Bernie Sanders, qui vient de remporter la primaire démocrate de l'Indiana, reste loin derrière Hillary Clinton. Mais il aura été bien plus qu'un candidat de témoignage. Mark Binelli l’a suivi de près pendant 48 h.
La toute première question qu’on pose à Bernie lors de sa toute première assemblée locale en Iowa vient d’un jeune homme barbu qui porte un t-shirt à l’effigie de Green Lantern. Il veut savoir ce que le candidat a l’intention de faire quant à la réglementation du poker en ligne, s’il est élu président.
« Je vais être très honnête avec vous : ça n’est pas une question à laquelle j’ai beaucoup songé », répond du tac au tac Bernie Sanders, 73 ans, sénateur du Vermont depuis 2007. Il fait une pause puis marmonne : « Il me semble qu’un de mes enfants joue beaucoup au poker. Si la question est de savoir si les grandes entreprises peuvent arnaquer les joueurs de poker, la réponse est non. Vous voyez ce que je veux dire ? Une des choses que vous apprenez en tant que sénateur américain, c’est que tout problème a une solution. »

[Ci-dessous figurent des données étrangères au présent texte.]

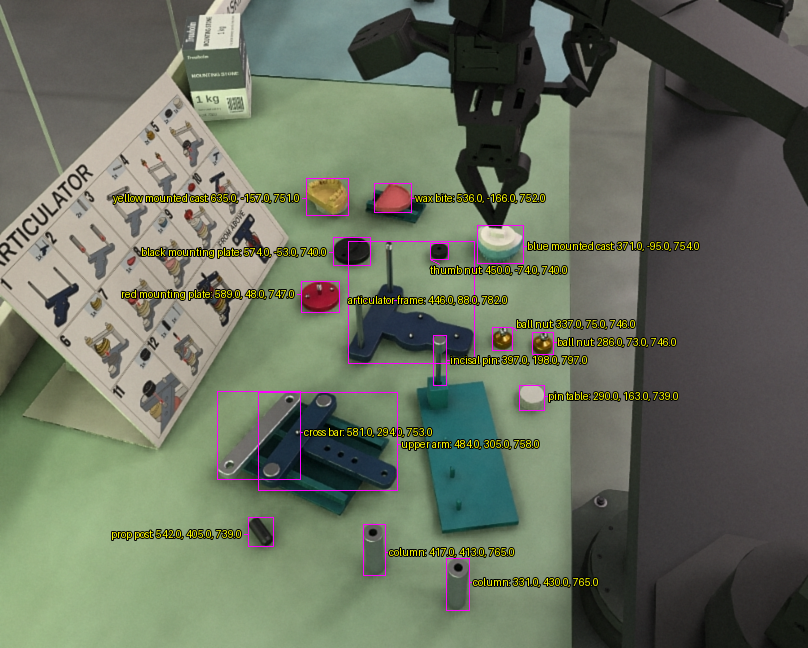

Sanders a les cheveux particulièrement blancs et une façon brutale de s’exprimer. Son débit de parole et son fort accent de Brooklyn rappellent étrangement Larry David. Ou, plus précisément, Larry David imitant Georges Steinbrenner dans Seinfeld. « On a beaucoup plus écrit sur mes cheveux que sur mon programme d’infrastructure ou mon programme pour l’éducation supérieure – pas de question là-dessus », s’en plaindra Sanders auprès de moi plus tard.
En ce jeudi soir de mai, Sanders prononce un discours à l’université privée catholique Saint Ambroise de Davenport, dans l’Iowa. Par pur hasard, Rick Santorum se trouve lui-aussi à Davenport, pour lancer sa campagne de 2016 en Iowa. D’après le registre de la ville de Des Moines, le discours de Santorum a attiré environ 80 personnes. Ce sont près de 700 personnes qui se sont déplacées pour Sanders – la meilleure performance réalisée par un candidat en Iowa durant cette campagne électorale.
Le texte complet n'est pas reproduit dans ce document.